There had been a half dozen meetings between her lawyer and mine in
the past six weeks.


How did I get in this stupid mess? 

She says I sodomized her.  I say she blew me.

I had seen her a few times before in the clubs downtown.  She was the
kind'a chick that me and my friends call a "headache".  Every guy
knows the type, mid thirties, very thin, small, meatless tits and a
joggers face. Her father had paid a fortune for her MA degree from
some ivy-league diploma mill in some ridiculous field like ancient
Mayan dinner party themes.  She demands she's a professional while
she's been nothing but an "executive assistant" for the past ten years
and hasn't yet realized exactly what that means.  They always admit to
being a reformed man hater who now likes "some" men, while desperately
trying to deny the fact that their best days are behind them.  She's
the kind'a cunt whose pissed at her mother because her mother's angry
at her for never having been married.  The bane of family holidays!
Like I said, a fucken "headache", but at two a.m. she was a "headache"
with a warm pussy!  I hoped.

I had charmed my way into her little black heart and then back to her
even smaller barbie style apartment. We where as drunk as a whore and
her sailor.  For a while I listen to her stupid "I'm going to become a
writer" bullshit while drinking a few beer mugs of her favorite cheap
wine.
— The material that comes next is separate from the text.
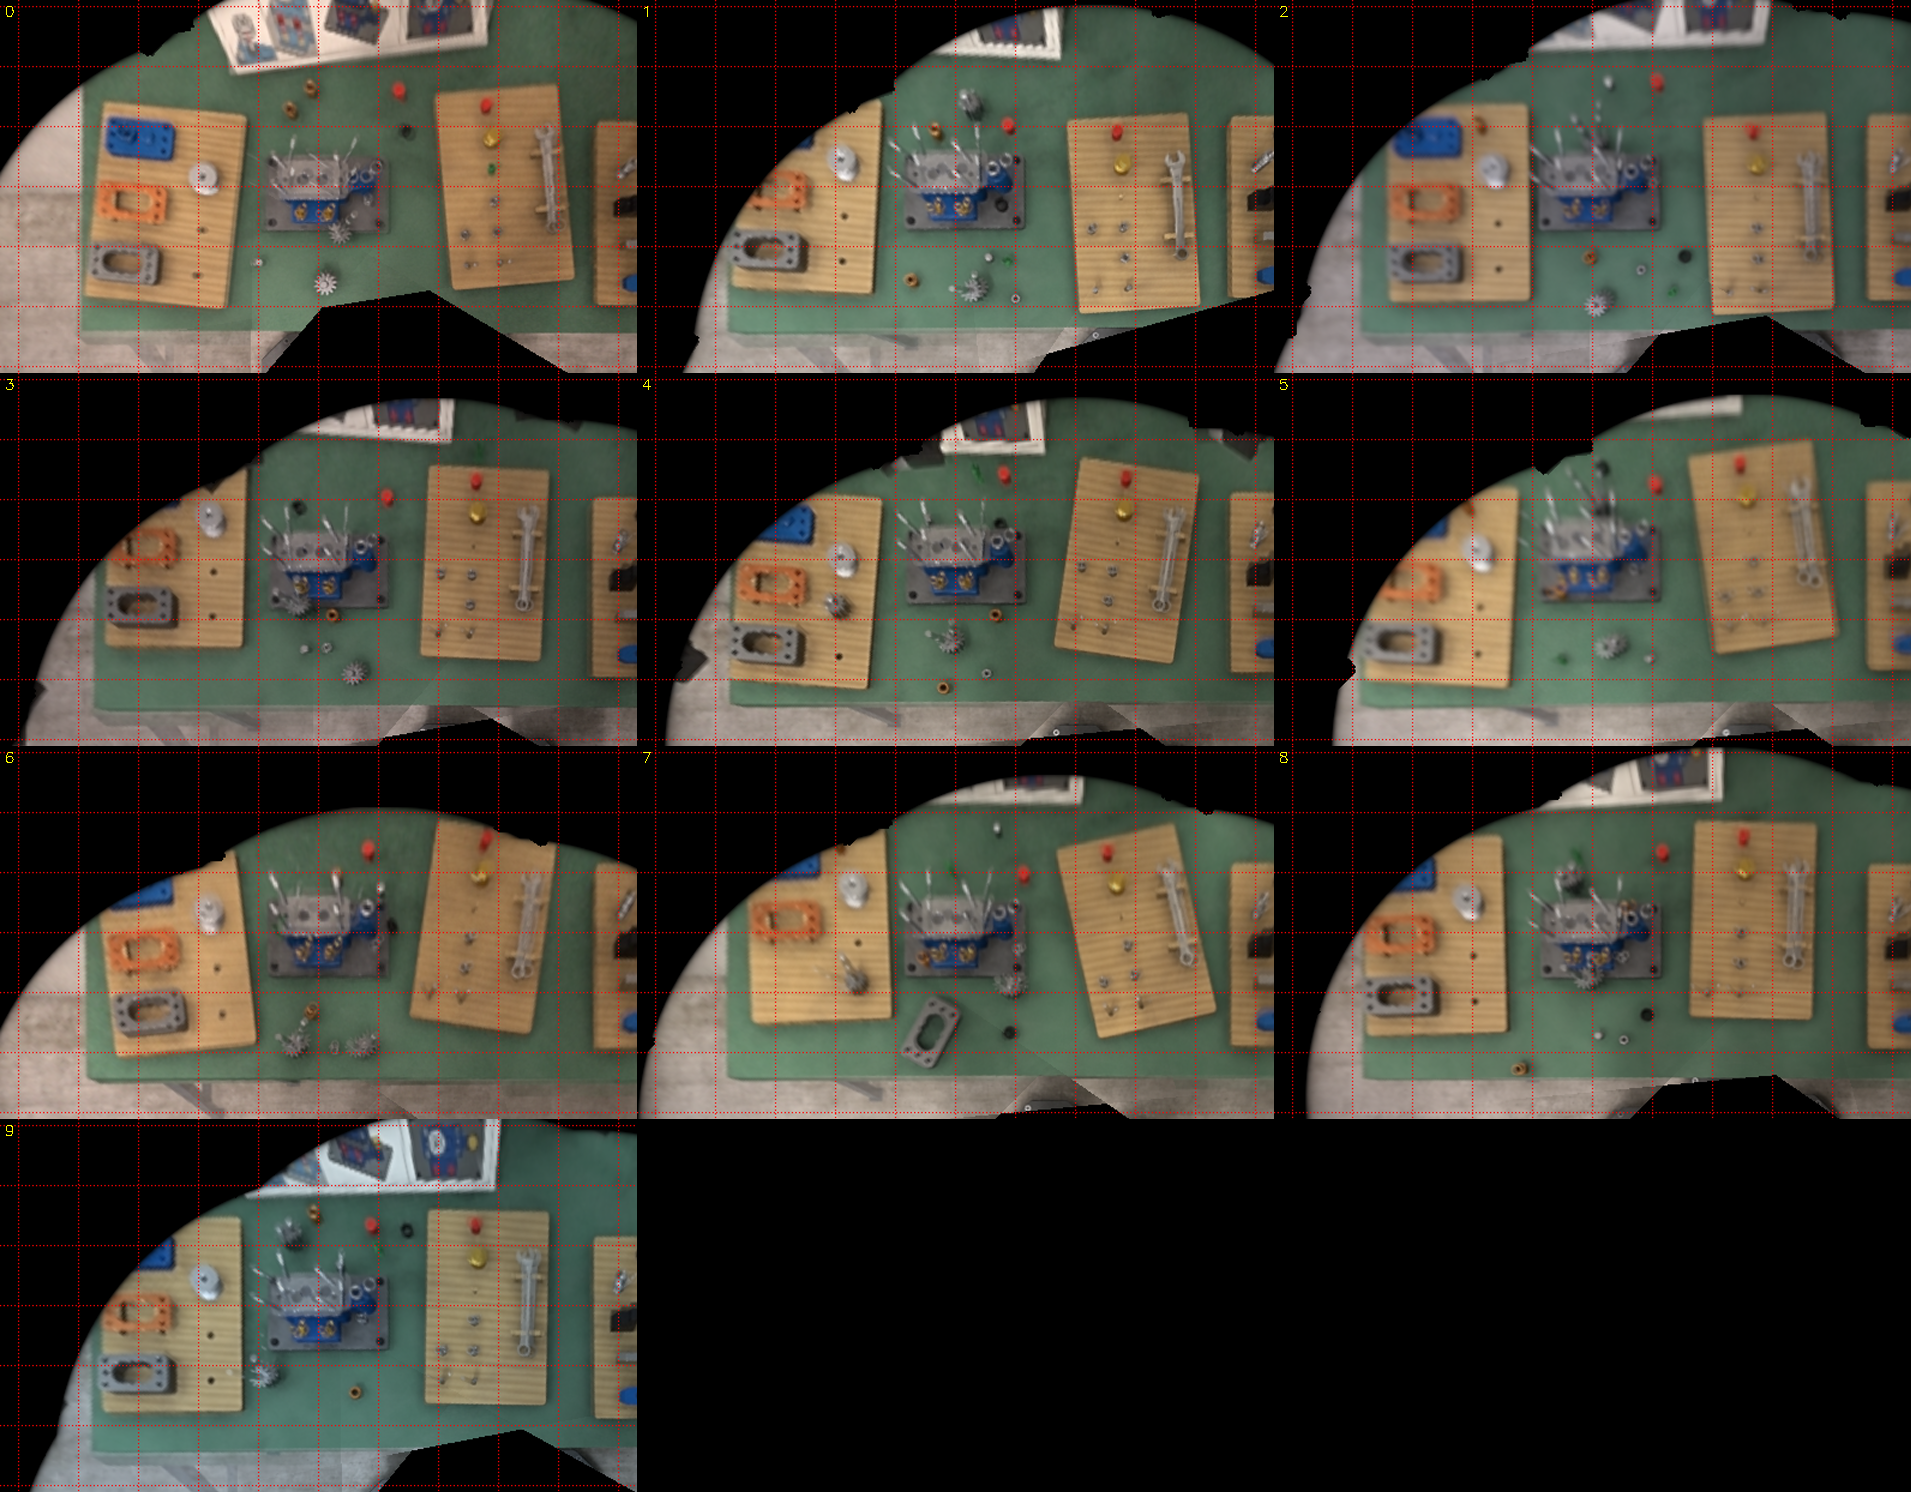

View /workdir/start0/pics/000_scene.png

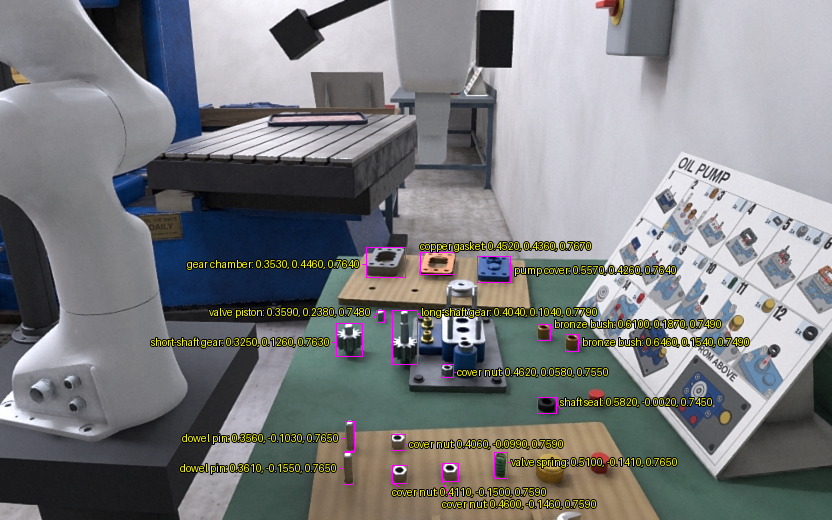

At some point though, you have to let them know they're boring
you.  Right?  OK, so it's a kids game, but it's better than listening
to her expensively paid for ramblings.  

It's childish.  It's the nineties, may they burn in hell.  And it
always works.

"Look at the time!  I really should be going.  I think you're a pretty
neat lady.  I'd really like to take you out sometime.  That is, if
you'd want too?"

"Oh, do you have to go?"

"Not if you don't want me to?"  

The little wrestling match that we had on the living room floor seemed
to me like the kind of foreplay some chicks like before the surrender.
She didn't fight too hard, neither of us could.  We were both too
drunk.  I remember a few of her overly acted protestations being
interrupted by a more than few of her adolescent giggles.  She even
complained when I called time out to get some more wine.  I was
drunkenly trying to unhook her bra while sloppily kissing her little
wind worn nose.  I thought she was trying to progress matters when she
showed me it was a front lock.  We both laughed at the silliness of it
all.  Nothing but green lights all the way.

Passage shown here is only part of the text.